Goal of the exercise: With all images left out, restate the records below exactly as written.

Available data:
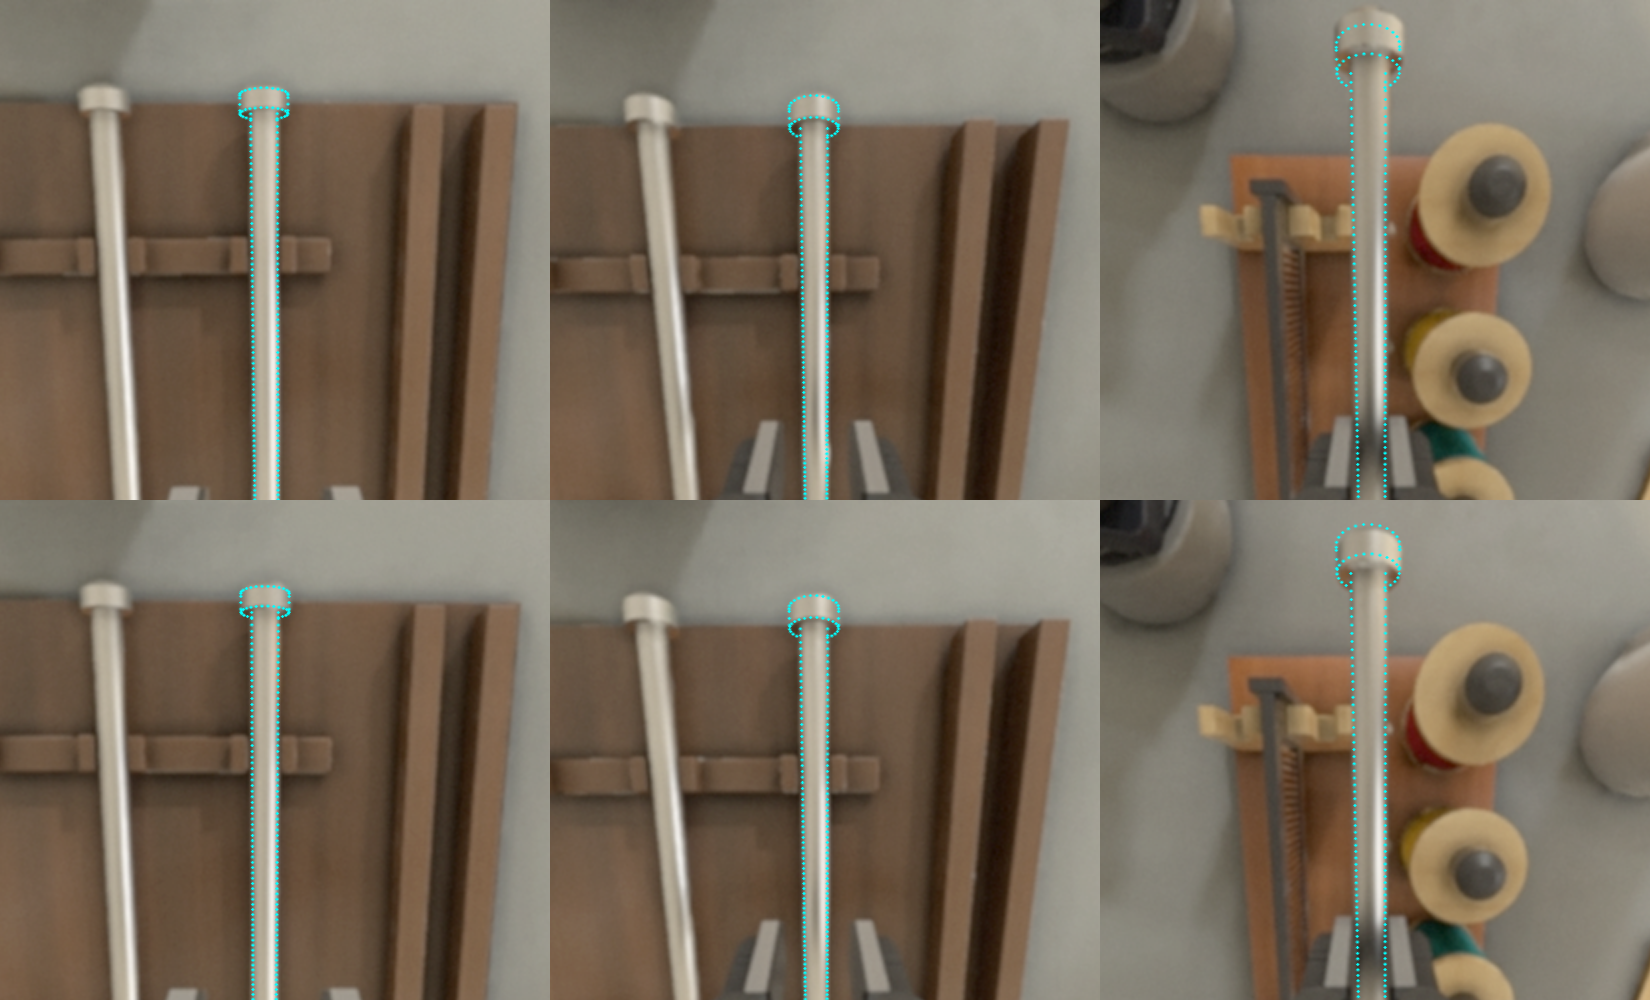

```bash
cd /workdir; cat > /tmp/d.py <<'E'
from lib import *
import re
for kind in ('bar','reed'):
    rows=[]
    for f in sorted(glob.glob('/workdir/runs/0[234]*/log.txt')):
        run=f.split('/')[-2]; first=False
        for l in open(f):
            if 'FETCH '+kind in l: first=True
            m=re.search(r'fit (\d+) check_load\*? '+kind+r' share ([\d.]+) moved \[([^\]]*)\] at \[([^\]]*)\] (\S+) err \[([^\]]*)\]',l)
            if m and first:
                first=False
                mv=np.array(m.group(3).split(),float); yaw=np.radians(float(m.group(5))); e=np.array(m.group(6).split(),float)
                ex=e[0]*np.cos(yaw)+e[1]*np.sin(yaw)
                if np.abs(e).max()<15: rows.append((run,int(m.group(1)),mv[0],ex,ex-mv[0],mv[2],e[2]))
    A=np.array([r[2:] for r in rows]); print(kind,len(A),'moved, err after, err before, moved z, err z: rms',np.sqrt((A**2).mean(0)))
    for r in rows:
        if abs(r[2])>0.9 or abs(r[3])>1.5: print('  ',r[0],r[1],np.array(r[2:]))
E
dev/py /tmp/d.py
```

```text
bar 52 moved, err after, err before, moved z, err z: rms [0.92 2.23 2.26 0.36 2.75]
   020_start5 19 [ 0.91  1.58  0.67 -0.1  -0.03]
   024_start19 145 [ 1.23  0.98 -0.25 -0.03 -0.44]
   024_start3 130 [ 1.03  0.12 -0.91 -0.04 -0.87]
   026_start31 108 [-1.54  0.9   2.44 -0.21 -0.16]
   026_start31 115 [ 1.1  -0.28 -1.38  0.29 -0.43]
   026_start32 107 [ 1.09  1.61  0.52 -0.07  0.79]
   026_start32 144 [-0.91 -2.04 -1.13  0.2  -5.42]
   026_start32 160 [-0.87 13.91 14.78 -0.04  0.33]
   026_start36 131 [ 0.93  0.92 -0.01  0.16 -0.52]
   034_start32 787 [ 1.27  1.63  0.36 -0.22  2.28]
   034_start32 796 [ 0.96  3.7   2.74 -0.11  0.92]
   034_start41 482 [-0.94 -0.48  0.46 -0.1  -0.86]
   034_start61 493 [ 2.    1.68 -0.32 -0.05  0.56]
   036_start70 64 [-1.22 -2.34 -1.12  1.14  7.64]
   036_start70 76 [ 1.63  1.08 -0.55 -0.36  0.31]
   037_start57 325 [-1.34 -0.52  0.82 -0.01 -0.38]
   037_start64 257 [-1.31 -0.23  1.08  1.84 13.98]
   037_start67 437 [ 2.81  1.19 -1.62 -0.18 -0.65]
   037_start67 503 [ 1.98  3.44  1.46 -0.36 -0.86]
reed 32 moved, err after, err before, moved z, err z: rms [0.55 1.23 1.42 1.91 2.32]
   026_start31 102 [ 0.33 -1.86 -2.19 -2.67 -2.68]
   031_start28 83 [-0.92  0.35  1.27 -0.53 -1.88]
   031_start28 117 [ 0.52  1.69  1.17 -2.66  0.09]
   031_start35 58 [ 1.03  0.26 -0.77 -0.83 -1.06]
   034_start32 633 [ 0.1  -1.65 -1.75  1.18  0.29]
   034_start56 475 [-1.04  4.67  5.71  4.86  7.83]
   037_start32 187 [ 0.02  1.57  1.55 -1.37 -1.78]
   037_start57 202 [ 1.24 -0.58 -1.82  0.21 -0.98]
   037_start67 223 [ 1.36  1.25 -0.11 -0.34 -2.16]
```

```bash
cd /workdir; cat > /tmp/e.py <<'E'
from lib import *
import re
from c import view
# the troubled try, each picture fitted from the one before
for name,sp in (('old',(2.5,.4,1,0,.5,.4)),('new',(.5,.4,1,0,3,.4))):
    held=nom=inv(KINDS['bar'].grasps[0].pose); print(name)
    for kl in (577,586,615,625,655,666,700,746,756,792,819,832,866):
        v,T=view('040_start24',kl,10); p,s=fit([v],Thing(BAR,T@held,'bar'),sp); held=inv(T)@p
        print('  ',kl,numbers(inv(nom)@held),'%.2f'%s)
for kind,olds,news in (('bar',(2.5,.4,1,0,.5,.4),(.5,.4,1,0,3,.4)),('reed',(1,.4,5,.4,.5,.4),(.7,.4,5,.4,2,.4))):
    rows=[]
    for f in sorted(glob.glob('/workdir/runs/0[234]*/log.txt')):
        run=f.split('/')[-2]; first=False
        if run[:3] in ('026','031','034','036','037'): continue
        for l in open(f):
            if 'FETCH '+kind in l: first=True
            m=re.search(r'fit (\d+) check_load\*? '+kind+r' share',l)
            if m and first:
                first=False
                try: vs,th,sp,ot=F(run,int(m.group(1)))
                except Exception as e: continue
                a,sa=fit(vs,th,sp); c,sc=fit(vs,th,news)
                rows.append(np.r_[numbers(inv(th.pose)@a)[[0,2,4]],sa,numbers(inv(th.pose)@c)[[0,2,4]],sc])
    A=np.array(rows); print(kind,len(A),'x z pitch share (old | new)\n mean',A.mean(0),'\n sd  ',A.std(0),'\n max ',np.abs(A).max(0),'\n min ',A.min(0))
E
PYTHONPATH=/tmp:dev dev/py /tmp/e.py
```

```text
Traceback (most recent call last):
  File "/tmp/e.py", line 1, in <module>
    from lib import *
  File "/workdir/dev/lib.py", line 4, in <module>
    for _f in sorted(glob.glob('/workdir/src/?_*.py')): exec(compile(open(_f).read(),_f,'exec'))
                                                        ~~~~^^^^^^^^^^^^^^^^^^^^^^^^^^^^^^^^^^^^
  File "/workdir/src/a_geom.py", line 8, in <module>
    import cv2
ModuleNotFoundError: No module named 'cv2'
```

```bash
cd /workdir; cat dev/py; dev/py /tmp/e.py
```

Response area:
```bash
cd /workdir; cat > /tmp/d.py <<'E'
from lib import *
import re
for kind in ('bar','reed'):
    rows=[]
    for f in sorted(glob.glob('/workdir/runs/0[234]*/log.txt')):
        run=f.split('/')[-2]; first=False
        for l in open(f):
            if 'FETCH '+kind in l: first=True
            m=re.search(r'fit (\d+) check_load\*? '+kind+r' share ([\d.]+) moved \[([^\]]*)\] at \[([^\]]*)\] (\S+) err \[([^\]]*)\]',l)
            if m and first:
                first=False
                mv=np.array(m.group(3).split(),float); yaw=np.radians(float(m.group(5))); e=np.array(m.group(6).split(),float)
                ex=e[0]*np.cos(yaw)+e[1]*np.sin(yaw)
                if np.abs(e).max()<15: rows.append((run,int(m.group(1)),mv[0],ex,ex-mv[0],mv[2],e[2]))
    A=np.array([r[2:] for r in rows]); print(kind,len(A),'moved, err after, err before, moved z, err z: rms',np.sqrt((A**2).mean(0)))
    for r in rows:
        if abs(r[2])>0.9 or abs(r[3])>1.5: print('  ',r[0],r[1],np.array(r[2:]))
E
dev/py /tmp/d.py
```

```text
bar 52 moved, err after, err before, moved z, err z: rms [0.92 2.23 2.26 0.36 2.75]
   020_start5 19 [ 0.91  1.58  0.67 -0.1  -0.03]
   024_start19 145 [ 1.23  0.98 -0.25 -0.03 -0.44]
   024_start3 130 [ 1.03  0.12 -0.91 -0.04 -0.87]
   026_start31 108 [-1.54  0.9   2.44 -0.21 -0.16]
   026_start31 115 [ 1.1  -0.28 -1.38  0.29 -0.43]
   026_start32 107 [ 1.09  1.61  0.52 -0.07  0.79]
   026_start32 144 [-0.91 -2.04 -1.13  0.2  -5.42]
   026_start32 160 [-0.87 13.91 14.78 -0.04  0.33]
   026_start36 131 [ 0.93  0.92 -0.01  0.16 -0.52]
   034_start32 787 [ 1.27  1.63  0.36 -0.22  2.28]
   034_start32 796 [ 0.96  3.7   2.74 -0.11  0.92]
   034_start41 482 [-0.94 -0.48  0.46 -0.1  -0.86]
   034_start61 493 [ 2.    1.68 -0.32 -0.05  0.56]
   036_start70 64 [-1.22 -2.34 -1.12  1.14  7.64]
   036_start70 76 [ 1.63  1.08 -0.55 -0.36  0.31]
   037_start57 325 [-1.34 -0.52  0.82 -0.01 -0.38]
   037_start64 257 [-1.31 -0.23  1.08  1.84 13.98]
   037_start67 437 [ 2.81  1.19 -1.62 -0.18 -0.65]
   037_start67 503 [ 1.98  3.44  1.46 -0.36 -0.86]
reed 32 moved, err after, err before, moved z, err z: rms [0.55 1.23 1.42 1.91 2.32]
   026_start31 102 [ 0.33 -1.86 -2.19 -2.67 -2.68]
   031_start28 83 [-0.92  0.35  1.27 -0.53 -1.88]
   031_start28 117 [ 0.52  1.69  1.17 -2.66  0.09]
   031_start35 58 [ 1.03  0.26 -0.77 -0.83 -1.06]
   034_start32 633 [ 0.1  -1.65 -1.75  1.18  0.29]
   034_start56 475 [-1.04  4.67  5.71  4.86  7.83]
   037_start32 187 [ 0.02  1.57  1.55 -1.37 -1.78]
   037_start57 202 [ 1.24 -0.58 -1.82  0.21 -0.98]
   037_start67 223 [ 1.36  1.25 -0.11 -0.34 -2.16]
```

```bash
cd /workdir; cat > /tmp/e.py <<'E'
from lib import *
import re
from c import view
# the troubled try, each picture fitted from the one before
for name,sp in (('old',(2.5,.4,1,0,.5,.4)),('new',(.5,.4,1,0,3,.4))):
    held=nom=inv(KINDS['bar'].grasps[0].pose); print(name)
    for kl in (577,586,615,625,655,666,700,746,756,792,819,832,866):
        v,T=view('040_start24',kl,10); p,s=fit([v],Thing(BAR,T@held,'bar'),sp); held=inv(T)@p
        print('  ',kl,numbers(inv(nom)@held),'%.2f'%s)
for kind,olds,news in (('bar',(2.5,.4,1,0,.5,.4),(.5,.4,1,0,3,.4)),('reed',(1,.4,5,.4,.5,.4),(.7,.4,5,.4,2,.4))):
    rows=[]
    for f in sorted(glob.glob('/workdir/runs/0[234]*/log.txt')):
        run=f.split('/')[-2]; first=False
        if run[:3] in ('026','031','034','036','037'): continue
        for l in open(f):
            if 'FETCH '+kind in l: first=True
            m=re.search(r'fit (\d+) check_load\*? '+kind+r' share',l)
            if m and first:
                first=False
                try: vs,th,sp,ot=F(run,int(m.group(1)))
                except Exception as e: continue
                a,sa=fit(vs,th,sp); c,sc=fit(vs,th,news)
                rows.append(np.r_[numbers(inv(th.pose)@a)[[0,2,4]],sa,numbers(inv(th.pose)@c)[[0,2,4]],sc])
    A=np.array(rows); print(kind,len(A),'x z pitch share (old | new)\n mean',A.mean(0),'\n sd  ',A.std(0),'\n max ',np.abs(A).max(0),'\n min ',A.min(0))
E
PYTHONPATH=/tmp:dev dev/py /tmp/e.py
```

```text
Traceback (most recent call last):
  File "/tmp/e.py", line 1, in <module>
    from lib import *
  File "/workdir/dev/lib.py", line 4, in <module>
    for _f in sorted(glob.glob('/workdir/src/?_*.py')): exec(compile(open(_f).read(),_f,'exec'))
                                                        ~~~~^^^^^^^^^^^^^^^^^^^^^^^^^^^^^^^^^^^^
  File "/workdir/src/a_geom.py", line 8, in <module>
    import cv2
ModuleNotFoundError: No module named 'cv2'
```

```bash
cd /workdir; cat dev/py; dev/py /tmp/e.py
```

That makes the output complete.